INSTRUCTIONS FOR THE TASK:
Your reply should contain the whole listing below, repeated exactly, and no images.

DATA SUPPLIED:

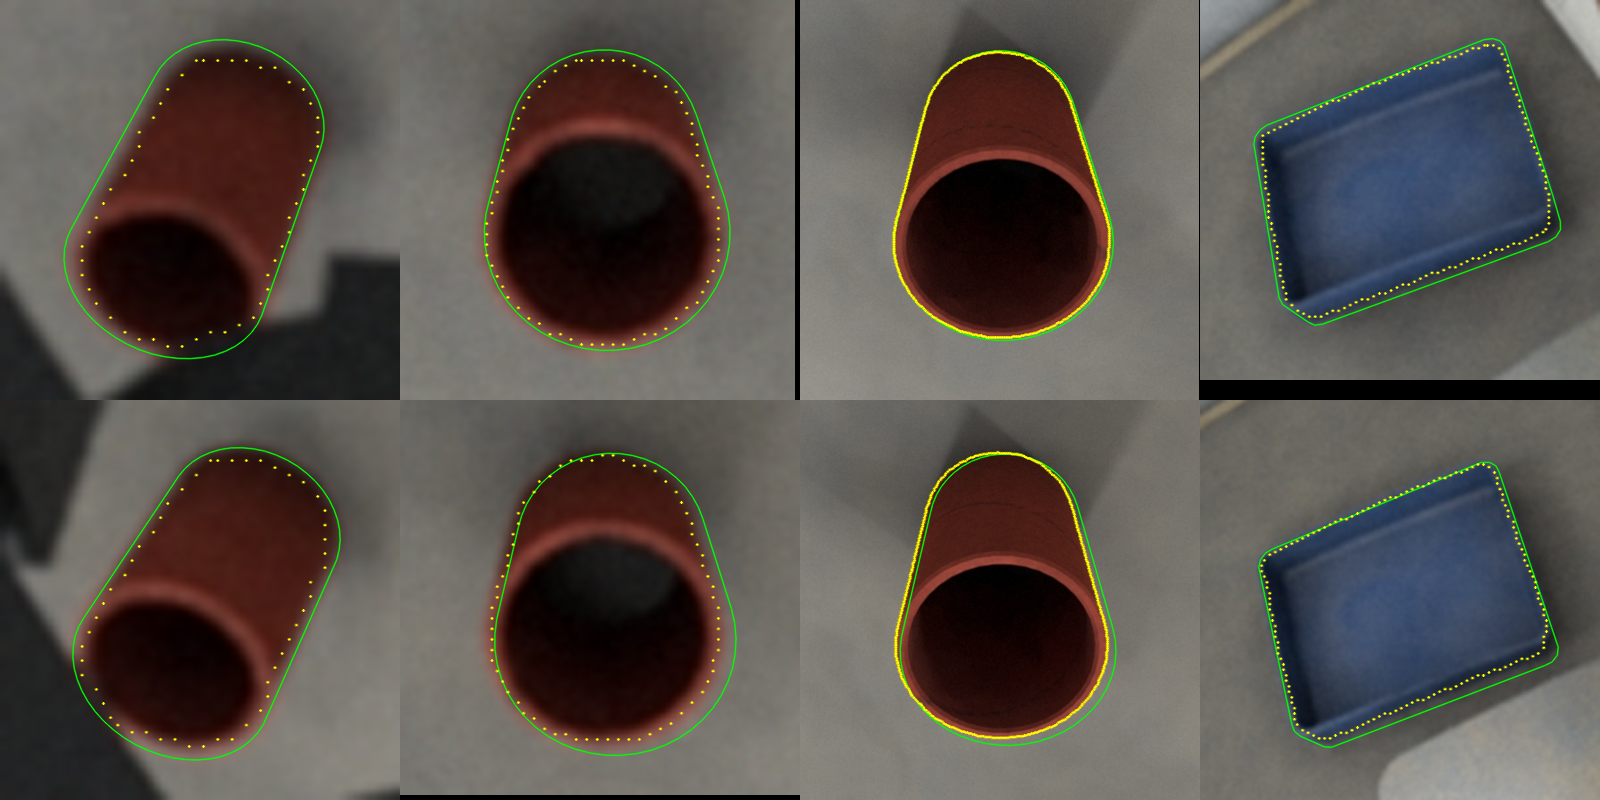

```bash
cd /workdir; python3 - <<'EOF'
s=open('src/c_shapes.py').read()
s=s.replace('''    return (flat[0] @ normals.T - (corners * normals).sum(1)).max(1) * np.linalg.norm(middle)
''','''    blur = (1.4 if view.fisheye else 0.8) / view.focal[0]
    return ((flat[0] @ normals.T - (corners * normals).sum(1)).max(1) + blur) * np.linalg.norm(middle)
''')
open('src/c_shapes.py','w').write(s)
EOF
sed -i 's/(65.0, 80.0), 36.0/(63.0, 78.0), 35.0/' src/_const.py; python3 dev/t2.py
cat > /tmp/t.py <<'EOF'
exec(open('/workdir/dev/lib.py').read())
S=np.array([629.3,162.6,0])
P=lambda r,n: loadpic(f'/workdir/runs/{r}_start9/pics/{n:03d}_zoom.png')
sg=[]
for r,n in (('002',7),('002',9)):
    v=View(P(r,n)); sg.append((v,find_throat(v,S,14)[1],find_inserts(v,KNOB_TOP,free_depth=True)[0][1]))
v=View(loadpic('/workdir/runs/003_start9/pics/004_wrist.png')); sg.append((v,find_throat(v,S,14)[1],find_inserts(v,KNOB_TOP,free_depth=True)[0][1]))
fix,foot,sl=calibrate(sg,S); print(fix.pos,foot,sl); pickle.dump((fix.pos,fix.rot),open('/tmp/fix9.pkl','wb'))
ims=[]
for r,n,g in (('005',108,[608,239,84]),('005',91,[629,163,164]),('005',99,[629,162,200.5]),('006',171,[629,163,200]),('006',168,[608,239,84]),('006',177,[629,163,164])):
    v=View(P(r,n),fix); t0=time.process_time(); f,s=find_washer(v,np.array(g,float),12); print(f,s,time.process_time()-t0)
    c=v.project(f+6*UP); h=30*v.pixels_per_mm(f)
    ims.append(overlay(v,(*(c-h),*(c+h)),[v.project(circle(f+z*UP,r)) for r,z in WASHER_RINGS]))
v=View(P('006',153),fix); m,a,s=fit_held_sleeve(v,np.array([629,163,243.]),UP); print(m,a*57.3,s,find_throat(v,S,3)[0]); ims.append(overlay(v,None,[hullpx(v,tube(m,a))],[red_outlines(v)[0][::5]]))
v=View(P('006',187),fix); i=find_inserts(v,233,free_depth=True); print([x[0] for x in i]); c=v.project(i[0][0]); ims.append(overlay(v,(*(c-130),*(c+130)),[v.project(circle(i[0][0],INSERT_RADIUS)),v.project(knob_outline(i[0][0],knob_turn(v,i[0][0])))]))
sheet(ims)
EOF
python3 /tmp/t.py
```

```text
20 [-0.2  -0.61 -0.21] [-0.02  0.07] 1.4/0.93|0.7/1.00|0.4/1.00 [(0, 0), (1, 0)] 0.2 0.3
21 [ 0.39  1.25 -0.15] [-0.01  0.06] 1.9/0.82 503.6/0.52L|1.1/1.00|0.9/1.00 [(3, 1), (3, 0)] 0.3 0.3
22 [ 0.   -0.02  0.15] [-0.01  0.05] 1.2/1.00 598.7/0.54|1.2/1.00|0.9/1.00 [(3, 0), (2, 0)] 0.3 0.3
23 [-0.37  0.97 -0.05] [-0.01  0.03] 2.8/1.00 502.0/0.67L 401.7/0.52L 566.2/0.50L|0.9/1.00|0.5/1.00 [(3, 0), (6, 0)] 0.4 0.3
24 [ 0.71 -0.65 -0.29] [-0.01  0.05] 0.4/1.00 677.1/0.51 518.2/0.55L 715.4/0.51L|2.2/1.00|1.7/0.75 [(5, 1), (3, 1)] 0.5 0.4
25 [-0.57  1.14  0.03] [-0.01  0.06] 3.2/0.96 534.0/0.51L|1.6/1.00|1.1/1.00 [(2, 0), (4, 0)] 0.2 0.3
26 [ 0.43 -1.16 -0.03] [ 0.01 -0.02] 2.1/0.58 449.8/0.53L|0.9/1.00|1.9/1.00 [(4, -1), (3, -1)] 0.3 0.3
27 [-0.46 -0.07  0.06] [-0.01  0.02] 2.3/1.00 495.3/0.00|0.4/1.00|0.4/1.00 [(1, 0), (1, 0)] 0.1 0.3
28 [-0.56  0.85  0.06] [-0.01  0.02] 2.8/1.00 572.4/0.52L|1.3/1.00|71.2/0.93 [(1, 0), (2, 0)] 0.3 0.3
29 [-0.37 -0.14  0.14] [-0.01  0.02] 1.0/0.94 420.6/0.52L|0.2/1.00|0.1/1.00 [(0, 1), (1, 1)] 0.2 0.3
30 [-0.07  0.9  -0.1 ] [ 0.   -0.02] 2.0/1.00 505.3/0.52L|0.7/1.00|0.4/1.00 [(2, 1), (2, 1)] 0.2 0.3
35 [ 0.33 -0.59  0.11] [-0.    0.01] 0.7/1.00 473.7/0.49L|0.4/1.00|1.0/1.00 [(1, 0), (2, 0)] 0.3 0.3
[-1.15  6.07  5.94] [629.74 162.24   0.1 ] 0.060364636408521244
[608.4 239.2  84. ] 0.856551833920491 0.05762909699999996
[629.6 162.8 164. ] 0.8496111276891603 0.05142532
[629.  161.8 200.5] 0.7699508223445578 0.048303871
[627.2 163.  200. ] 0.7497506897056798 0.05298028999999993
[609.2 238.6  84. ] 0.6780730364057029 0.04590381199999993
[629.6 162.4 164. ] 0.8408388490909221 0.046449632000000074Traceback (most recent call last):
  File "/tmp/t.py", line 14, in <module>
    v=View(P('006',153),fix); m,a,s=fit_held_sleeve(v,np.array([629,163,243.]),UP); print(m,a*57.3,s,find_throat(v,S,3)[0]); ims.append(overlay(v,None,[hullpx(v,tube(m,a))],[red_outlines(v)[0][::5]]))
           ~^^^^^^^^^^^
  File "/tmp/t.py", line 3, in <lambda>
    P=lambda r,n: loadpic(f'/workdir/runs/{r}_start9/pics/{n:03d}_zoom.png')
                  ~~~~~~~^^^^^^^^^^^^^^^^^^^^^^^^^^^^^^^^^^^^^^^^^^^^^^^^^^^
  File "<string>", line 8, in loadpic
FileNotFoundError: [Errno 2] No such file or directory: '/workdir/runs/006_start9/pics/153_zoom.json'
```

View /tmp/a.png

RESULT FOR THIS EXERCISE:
```bash
cd /workdir; python3 - <<'EOF'
s=open('src/c_shapes.py').read()
s=s.replace('''    return (flat[0] @ normals.T - (corners * normals).sum(1)).max(1) * np.linalg.norm(middle)
''','''    blur = (1.4 if view.fisheye else 0.8) / view.focal[0]
    return ((flat[0] @ normals.T - (corners * normals).sum(1)).max(1) + blur) * np.linalg.norm(middle)
''')
open('src/c_shapes.py','w').write(s)
EOF
sed -i 's/(65.0, 80.0), 36.0/(63.0, 78.0), 35.0/' src/_const.py; python3 dev/t2.py
cat > /tmp/t.py <<'EOF'
exec(open('/workdir/dev/lib.py').read())
S=np.array([629.3,162.6,0])
P=lambda r,n: loadpic(f'/workdir/runs/{r}_start9/pics/{n:03d}_zoom.png')
sg=[]
for r,n in (('002',7),('002',9)):
    v=View(P(r,n)); sg.append((v,find_throat(v,S,14)[1],find_inserts(v,KNOB_TOP,free_depth=True)[0][1]))
v=View(loadpic('/workdir/runs/003_start9/pics/004_wrist.png')); sg.append((v,find_throat(v,S,14)[1],find_inserts(v,KNOB_TOP,free_depth=True)[0][1]))
fix,foot,sl=calibrate(sg,S); print(fix.pos,foot,sl); pickle.dump((fix.pos,fix.rot),open('/tmp/fix9.pkl','wb'))
ims=[]
for r,n,g in (('005',108,[608,239,84]),('005',91,[629,163,164]),('005',99,[629,162,200.5]),('006',171,[629,163,200]),('006',168,[608,239,84]),('006',177,[629,163,164])):
    v=View(P(r,n),fix); t0=time.process_time(); f,s=find_washer(v,np.array(g,float),12); print(f,s,time.process_time()-t0)
    c=v.project(f+6*UP); h=30*v.pixels_per_mm(f)
    ims.append(overlay(v,(*(c-h),*(c+h)),[v.project(circle(f+z*UP,r)) for r,z in WASHER_RINGS]))
v=View(P('006',153),fix); m,a,s=fit_held_sleeve(v,np.array([629,163,243.]),UP); print(m,a*57.3,s,find_throat(v,S,3)[0]); ims.append(overlay(v,None,[hullpx(v,tube(m,a))],[red_outlines(v)[0][::5]]))
v=View(P('006',187),fix); i=find_inserts(v,233,free_depth=True); print([x[0] for x in i]); c=v.project(i[0][0]); ims.append(overlay(v,(*(c-130),*(c+130)),[v.project(circle(i[0][0],INSERT_RADIUS)),v.project(knob_outline(i[0][0],knob_turn(v,i[0][0])))]))
sheet(ims)
EOF
python3 /tmp/t.py
```

```text
20 [-0.2  -0.61 -0.21] [-0.02  0.07] 1.4/0.93|0.7/1.00|0.4/1.00 [(0, 0), (1, 0)] 0.2 0.3
21 [ 0.39  1.25 -0.15] [-0.01  0.06] 1.9/0.82 503.6/0.52L|1.1/1.00|0.9/1.00 [(3, 1), (3, 0)] 0.3 0.3
22 [ 0.   -0.02  0.15] [-0.01  0.05] 1.2/1.00 598.7/0.54|1.2/1.00|0.9/1.00 [(3, 0), (2, 0)] 0.3 0.3
23 [-0.37  0.97 -0.05] [-0.01  0.03] 2.8/1.00 502.0/0.67L 401.7/0.52L 566.2/0.50L|0.9/1.00|0.5/1.00 [(3, 0), (6, 0)] 0.4 0.3
24 [ 0.71 -0.65 -0.29] [-0.01  0.05] 0.4/1.00 677.1/0.51 518.2/0.55L 715.4/0.51L|2.2/1.00|1.7/0.75 [(5, 1), (3, 1)] 0.5 0.4
25 [-0.57  1.14  0.03] [-0.01  0.06] 3.2/0.96 534.0/0.51L|1.6/1.00|1.1/1.00 [(2, 0), (4, 0)] 0.2 0.3
26 [ 0.43 -1.16 -0.03] [ 0.01 -0.02] 2.1/0.58 449.8/0.53L|0.9/1.00|1.9/1.00 [(4, -1), (3, -1)] 0.3 0.3
27 [-0.46 -0.07  0.06] [-0.01  0.02] 2.3/1.00 495.3/0.00|0.4/1.00|0.4/1.00 [(1, 0), (1, 0)] 0.1 0.3
28 [-0.56  0.85  0.06] [-0.01  0.02] 2.8/1.00 572.4/0.52L|1.3/1.00|71.2/0.93 [(1, 0), (2, 0)] 0.3 0.3
29 [-0.37 -0.14  0.14] [-0.01  0.02] 1.0/0.94 420.6/0.52L|0.2/1.00|0.1/1.00 [(0, 1), (1, 1)] 0.2 0.3
30 [-0.07  0.9  -0.1 ] [ 0.   -0.02] 2.0/1.00 505.3/0.52L|0.7/1.00|0.4/1.00 [(2, 1), (2, 1)] 0.2 0.3
35 [ 0.33 -0.59  0.11] [-0.    0.01] 0.7/1.00 473.7/0.49L|0.4/1.00|1.0/1.00 [(1, 0), (2, 0)] 0.3 0.3
[-1.15  6.07  5.94] [629.74 162.24   0.1 ] 0.060364636408521244
[608.4 239.2  84. ] 0.856551833920491 0.05762909699999996
[629.6 162.8 164. ] 0.8496111276891603 0.05142532
[629.  161.8 200.5] 0.7699508223445578 0.048303871
[627.2 163.  200. ] 0.7497506897056798 0.05298028999999993
[609.2 238.6  84. ] 0.6780730364057029 0.04590381199999993
[629.6 162.4 164. ] 0.8408388490909221 0.046449632000000074Traceback (most recent call last):
  File "/tmp/t.py", line 14, in <module>
    v=View(P('006',153),fix); m,a,s=fit_held_sleeve(v,np.array([629,163,243.]),UP); print(m,a*57.3,s,find_throat(v,S,3)[0]); ims.append(overlay(v,None,[hullpx(v,tube(m,a))],[red_outlines(v)[0][::5]]))
           ~^^^^^^^^^^^
  File "/tmp/t.py", line 3, in <lambda>
    P=lambda r,n: loadpic(f'/workdir/runs/{r}_start9/pics/{n:03d}_zoom.png')
                  ~~~~~~~^^^^^^^^^^^^^^^^^^^^^^^^^^^^^^^^^^^^^^^^^^^^^^^^^^^
  File "<string>", line 8, in loadpic
FileNotFoundError: [Errno 2] No such file or directory: '/workdir/runs/006_start9/pics/153_zoom.json'
```

View /tmp/a.png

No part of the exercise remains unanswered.